Acquisition of mutations is central to evolution; however, the detrimental effects of most mutations on protein folding and stability limit protein evolvability. Molecular chaperones, which suppress aggregation and facilitate polypeptide folding, may alleviate the effects of destabilizing mutations thus promoting sequence diversification. To illuminate how chaperones can influence protein evolution, we examined the effect of reduced activity of the chaperone Hsp90 on poliovirus evolution. We find that Hsp90 offsets evolutionary trade-offs between protein stability and aggregation. Lower chaperone levels favor variants of reduced hydrophobicity and protein aggregation propensity but at a cost to protein stability. Notably, reducing Hsp90 activity also promotes clusters of codon-deoptimized synonymous mutations at inter-domain boundaries, likely to facilitate cotranslational domain folding.

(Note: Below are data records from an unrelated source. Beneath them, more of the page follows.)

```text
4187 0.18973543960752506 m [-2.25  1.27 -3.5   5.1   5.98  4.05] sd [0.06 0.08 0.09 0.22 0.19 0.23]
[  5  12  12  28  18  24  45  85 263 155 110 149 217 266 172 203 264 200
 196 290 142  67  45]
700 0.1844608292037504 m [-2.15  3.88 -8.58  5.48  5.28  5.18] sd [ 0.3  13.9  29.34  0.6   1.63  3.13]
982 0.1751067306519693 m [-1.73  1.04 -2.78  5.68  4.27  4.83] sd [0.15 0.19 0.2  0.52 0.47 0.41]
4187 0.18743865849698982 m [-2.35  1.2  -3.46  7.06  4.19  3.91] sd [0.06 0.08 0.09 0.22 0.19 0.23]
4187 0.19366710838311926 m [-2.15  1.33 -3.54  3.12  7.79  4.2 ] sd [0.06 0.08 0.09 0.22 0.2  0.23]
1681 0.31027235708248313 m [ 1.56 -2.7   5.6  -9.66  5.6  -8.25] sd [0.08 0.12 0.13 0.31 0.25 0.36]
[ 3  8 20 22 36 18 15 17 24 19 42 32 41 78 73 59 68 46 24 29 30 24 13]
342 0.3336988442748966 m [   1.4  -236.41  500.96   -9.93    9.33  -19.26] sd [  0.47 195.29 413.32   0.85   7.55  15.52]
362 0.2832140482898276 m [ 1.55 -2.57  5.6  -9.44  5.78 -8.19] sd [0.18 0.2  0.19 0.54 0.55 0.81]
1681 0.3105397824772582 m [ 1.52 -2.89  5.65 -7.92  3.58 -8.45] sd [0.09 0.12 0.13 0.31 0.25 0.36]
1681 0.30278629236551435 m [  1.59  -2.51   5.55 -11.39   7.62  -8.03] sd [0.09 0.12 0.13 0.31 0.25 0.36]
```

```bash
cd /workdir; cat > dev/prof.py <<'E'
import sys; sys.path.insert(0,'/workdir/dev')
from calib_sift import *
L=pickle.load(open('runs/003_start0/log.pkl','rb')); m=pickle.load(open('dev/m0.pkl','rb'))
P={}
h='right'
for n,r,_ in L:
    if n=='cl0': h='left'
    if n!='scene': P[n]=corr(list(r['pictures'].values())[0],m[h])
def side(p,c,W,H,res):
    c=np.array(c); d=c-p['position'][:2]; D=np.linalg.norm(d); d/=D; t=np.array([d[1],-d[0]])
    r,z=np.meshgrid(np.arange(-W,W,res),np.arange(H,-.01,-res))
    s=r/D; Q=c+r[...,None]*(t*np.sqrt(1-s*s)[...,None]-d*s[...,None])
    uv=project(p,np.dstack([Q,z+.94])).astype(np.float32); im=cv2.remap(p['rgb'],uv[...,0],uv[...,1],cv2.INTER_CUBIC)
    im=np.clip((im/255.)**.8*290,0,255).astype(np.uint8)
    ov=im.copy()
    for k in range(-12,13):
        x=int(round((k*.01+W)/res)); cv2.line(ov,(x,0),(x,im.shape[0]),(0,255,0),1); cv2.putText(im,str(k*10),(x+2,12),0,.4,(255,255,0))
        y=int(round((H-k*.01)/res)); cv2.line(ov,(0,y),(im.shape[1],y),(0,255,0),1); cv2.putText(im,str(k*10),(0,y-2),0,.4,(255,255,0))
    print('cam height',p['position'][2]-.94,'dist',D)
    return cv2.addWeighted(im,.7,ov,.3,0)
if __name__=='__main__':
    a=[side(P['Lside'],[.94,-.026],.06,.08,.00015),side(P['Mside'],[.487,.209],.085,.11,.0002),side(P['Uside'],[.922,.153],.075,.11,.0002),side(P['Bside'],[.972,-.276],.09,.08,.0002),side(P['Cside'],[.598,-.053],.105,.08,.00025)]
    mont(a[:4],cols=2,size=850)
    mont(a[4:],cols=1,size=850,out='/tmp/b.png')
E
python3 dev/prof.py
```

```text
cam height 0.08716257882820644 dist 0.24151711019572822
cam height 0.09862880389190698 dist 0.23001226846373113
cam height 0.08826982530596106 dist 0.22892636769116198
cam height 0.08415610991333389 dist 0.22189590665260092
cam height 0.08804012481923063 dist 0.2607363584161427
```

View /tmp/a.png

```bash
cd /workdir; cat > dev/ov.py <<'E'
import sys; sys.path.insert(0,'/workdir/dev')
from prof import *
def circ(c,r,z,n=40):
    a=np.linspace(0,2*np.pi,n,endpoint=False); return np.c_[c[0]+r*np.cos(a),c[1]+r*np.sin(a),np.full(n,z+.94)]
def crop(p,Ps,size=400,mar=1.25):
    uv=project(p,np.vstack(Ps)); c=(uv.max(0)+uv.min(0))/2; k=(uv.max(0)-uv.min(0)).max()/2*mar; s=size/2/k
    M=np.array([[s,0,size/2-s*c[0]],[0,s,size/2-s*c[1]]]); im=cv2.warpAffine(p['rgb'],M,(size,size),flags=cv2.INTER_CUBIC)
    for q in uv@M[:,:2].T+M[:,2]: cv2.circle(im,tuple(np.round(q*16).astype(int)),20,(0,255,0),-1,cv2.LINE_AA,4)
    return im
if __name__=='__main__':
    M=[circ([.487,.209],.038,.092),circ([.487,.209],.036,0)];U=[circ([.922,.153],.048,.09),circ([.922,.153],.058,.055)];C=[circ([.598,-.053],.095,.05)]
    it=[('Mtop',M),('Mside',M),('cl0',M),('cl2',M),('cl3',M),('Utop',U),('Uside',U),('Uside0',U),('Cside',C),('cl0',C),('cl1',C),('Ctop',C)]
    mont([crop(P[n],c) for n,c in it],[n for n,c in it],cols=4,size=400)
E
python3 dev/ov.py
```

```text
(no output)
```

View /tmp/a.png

Our results reveal how a chaperone can shape the sequence landscape at both the protein and RNA levels to harmonize competing constraints posed by protein stability, aggregation propensity, and translation rate on successful protein biogenesis.

Highlights

  • Acquisition of mutations is central to evolution; the detrimental effects of most mutations on protein folding and stability limit protein evolvability

  • Our results reveal that a key eukaryotic chaperone influences the sequence landscape of its client protein at both the protein and RNA levels, mediating the competing constraints posed by protein stability, aggregation propensity, and translation rate

  • To gain a better understanding of how Hsp[90] shapes virus evolution, we examined the diversity of poliovirus populations at unprecedented resolution using recent technological advancements in ultra-deep sequencing that provide a detailed description of the viral population mutation composition[24]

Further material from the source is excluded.